El programa tiende a superar incluso la identificación de Sitrac y Sitram con los grupos armados pequeño burgueses, a los que reserva sólo una vaga alusión, luego de una encarnizada lucha política (en el propio Congreso, el PO señaló que la existencia de estos grupos no era producto de la radicalización obrera sino de la crisis de dirección, que impedía que la organización obrera tuviera su propia política de autodefensa, independiente de toda tutela extraña).
 
Del final al principio
 
Meses después, los sindicatos clasistas eran disueltos por la dictadura militar, que actuó con las espaldas cubiertas por el ‘Gran Acuerdo Nacional’ entre Lanusse, Perón y Balbín (la CGT Córdoba jugó un papel clave en esta derrota). Centroizquierdistas y stalinistas pasaron a escupir abiertamente sobre los sindicatos clasistas por haber querido construir una “alternativa distinta" al peronismo, despreciar una política de alianzas con la burocracia “combativa" y “no superar el ideologismo”. Pero "Sitrac y Sitram no fueron disueltos ni por su aislamiento ni por otros errores...sino por sus aciertos... el enemigo no disuelve a los sindicatos que cometen desaciertos, a éstos los disuelve el avance de la conciencia de la masa” les respondió Carlos Masera, secretario general del Sitrac, años después (Crisis, 1989).
 
La Declaración de Sitrac y Sitram plantea la construcción del partido revolucionario, una lección para la izquierda que hoy se disuelve en el ‘movimientismo’ y el sindicalismo.
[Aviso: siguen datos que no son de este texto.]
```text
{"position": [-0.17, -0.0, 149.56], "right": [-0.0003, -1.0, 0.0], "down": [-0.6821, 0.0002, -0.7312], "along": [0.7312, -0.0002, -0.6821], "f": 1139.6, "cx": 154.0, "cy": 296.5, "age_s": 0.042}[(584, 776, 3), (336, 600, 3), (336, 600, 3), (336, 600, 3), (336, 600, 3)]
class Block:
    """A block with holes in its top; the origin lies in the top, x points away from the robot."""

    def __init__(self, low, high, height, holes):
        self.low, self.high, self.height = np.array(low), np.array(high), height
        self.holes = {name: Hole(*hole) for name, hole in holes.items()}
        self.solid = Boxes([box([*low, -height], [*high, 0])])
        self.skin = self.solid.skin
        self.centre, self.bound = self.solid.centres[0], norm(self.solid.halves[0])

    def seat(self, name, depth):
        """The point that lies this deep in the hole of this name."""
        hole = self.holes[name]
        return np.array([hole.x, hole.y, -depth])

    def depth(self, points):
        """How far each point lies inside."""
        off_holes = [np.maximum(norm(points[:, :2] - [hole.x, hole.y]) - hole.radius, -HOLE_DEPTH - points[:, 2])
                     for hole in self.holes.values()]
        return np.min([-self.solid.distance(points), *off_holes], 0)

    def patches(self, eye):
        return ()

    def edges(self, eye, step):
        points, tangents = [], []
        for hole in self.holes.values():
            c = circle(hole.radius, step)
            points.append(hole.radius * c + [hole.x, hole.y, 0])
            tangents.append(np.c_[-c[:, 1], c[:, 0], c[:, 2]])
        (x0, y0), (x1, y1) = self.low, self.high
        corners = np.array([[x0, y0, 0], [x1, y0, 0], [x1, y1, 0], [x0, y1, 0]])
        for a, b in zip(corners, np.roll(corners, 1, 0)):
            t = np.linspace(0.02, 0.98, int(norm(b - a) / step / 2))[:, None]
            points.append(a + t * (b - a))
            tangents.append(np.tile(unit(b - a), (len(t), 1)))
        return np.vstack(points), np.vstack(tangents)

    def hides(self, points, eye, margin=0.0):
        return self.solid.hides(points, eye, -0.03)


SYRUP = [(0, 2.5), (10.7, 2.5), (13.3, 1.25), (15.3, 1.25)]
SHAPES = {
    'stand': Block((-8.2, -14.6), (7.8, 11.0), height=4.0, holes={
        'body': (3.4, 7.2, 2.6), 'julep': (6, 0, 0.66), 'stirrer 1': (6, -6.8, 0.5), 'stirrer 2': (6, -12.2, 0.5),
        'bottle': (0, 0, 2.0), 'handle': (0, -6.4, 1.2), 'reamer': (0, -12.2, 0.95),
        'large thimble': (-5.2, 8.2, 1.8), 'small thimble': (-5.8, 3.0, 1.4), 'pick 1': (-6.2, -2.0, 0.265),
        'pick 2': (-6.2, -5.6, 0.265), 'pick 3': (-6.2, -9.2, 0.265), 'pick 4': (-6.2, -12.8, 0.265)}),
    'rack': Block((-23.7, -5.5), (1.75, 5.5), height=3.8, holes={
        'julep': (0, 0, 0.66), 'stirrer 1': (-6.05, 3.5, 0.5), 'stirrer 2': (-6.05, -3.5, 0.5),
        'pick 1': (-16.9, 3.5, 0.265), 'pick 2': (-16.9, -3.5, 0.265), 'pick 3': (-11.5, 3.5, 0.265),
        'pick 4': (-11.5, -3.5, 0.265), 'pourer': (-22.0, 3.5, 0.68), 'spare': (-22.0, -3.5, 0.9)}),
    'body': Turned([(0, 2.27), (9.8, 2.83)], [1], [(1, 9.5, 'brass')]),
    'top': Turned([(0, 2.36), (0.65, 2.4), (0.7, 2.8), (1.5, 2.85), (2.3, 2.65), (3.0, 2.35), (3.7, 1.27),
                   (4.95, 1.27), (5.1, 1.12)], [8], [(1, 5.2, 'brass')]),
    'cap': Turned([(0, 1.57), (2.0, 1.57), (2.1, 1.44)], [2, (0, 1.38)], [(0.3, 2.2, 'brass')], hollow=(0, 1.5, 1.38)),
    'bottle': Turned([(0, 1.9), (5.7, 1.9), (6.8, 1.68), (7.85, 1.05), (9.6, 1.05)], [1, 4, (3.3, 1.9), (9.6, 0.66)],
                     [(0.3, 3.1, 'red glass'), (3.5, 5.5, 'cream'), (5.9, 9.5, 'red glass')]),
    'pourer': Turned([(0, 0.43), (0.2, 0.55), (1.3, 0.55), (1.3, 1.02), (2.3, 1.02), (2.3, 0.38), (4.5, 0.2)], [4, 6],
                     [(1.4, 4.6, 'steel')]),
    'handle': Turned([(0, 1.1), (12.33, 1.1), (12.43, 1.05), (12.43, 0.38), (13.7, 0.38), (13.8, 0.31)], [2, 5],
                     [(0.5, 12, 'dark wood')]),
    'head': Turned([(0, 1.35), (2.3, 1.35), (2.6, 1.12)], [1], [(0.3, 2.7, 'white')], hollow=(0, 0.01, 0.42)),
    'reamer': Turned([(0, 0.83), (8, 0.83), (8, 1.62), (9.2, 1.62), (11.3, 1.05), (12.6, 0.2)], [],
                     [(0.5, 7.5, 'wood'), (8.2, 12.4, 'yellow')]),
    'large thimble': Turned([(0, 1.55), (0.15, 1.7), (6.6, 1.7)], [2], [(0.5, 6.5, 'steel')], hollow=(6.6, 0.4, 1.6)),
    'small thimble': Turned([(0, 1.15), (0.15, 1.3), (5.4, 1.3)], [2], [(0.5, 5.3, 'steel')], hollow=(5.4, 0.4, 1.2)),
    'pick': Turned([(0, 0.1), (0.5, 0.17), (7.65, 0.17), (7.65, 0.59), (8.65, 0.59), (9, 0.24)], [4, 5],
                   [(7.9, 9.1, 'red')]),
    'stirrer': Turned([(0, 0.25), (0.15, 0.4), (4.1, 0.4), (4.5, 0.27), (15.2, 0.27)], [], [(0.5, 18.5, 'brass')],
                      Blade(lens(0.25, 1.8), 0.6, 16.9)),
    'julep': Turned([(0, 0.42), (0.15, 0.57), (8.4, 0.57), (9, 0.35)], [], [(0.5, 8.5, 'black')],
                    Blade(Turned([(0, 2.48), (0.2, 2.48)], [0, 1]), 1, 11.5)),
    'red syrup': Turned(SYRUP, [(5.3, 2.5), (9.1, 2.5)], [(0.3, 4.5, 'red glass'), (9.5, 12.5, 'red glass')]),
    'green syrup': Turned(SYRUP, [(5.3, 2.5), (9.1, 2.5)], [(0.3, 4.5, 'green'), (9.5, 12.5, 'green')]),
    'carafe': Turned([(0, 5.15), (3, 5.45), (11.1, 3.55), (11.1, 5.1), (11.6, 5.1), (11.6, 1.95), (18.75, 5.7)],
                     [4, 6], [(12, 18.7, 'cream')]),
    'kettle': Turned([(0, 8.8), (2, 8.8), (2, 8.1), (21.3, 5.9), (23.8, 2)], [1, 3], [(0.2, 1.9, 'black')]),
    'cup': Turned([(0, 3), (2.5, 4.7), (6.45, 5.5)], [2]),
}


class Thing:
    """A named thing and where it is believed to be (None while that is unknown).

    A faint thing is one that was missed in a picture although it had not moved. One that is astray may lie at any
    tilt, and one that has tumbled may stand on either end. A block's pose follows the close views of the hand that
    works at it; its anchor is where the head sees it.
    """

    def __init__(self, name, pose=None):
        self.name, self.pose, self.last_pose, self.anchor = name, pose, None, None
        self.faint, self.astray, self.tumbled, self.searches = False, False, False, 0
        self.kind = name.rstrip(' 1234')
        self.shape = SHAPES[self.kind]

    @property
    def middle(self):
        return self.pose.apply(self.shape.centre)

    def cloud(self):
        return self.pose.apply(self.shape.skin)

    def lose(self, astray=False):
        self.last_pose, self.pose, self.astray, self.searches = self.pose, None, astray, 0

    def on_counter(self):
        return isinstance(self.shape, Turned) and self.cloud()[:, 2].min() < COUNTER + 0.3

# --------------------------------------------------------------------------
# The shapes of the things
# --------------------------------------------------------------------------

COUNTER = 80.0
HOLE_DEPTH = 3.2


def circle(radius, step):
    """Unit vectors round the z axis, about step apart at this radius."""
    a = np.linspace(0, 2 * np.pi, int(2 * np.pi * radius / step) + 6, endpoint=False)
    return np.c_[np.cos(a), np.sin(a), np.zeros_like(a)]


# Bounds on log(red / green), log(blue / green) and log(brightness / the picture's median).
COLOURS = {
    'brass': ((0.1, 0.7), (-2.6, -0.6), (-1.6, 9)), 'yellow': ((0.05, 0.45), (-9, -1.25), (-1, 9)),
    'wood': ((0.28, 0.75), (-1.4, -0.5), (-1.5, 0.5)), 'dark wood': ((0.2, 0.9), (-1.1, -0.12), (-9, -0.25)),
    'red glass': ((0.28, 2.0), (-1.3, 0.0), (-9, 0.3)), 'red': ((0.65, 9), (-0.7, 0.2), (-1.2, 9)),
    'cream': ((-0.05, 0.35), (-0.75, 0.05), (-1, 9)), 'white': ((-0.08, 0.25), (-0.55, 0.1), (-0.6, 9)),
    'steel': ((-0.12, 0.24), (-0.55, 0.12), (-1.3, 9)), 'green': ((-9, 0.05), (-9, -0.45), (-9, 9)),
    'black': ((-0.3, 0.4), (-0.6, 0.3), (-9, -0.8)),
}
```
Sostiene que la acción de los sindicatos clasistas “no sustituye" al partido revolucionario, y define al partido por su objetivo de “destrucción del sistema capitalista y del Estado burgués”, la única conclusión “consecuente" del proceso político abierto con el Cordobazo.
 
El planteamiento hecho en 1971 en la sede de Sitrac tiene inmensa vigencia, porque fue la afirmación de un camino propio de la clase obrera, independiente de toda tutela extraña a sus intereses, y el rechazo a toda política de colaboración de clases. En un período en que el problema clave de la vanguardia obrera es el Frente Popular, es decir, la colaboración de clases, y no la lucha de clases, para contener o desviar las tendencias revolucionarias, el programa de los sindicatos clasistas cordobeses es toda una referencia.
 
Como dijimos hace veinticinco años: “a la luzde todas las polémicas pasadas, los que con mayor legitimidad podíamos votar por este documento éramos los trotskistas: y lo votamos" (2).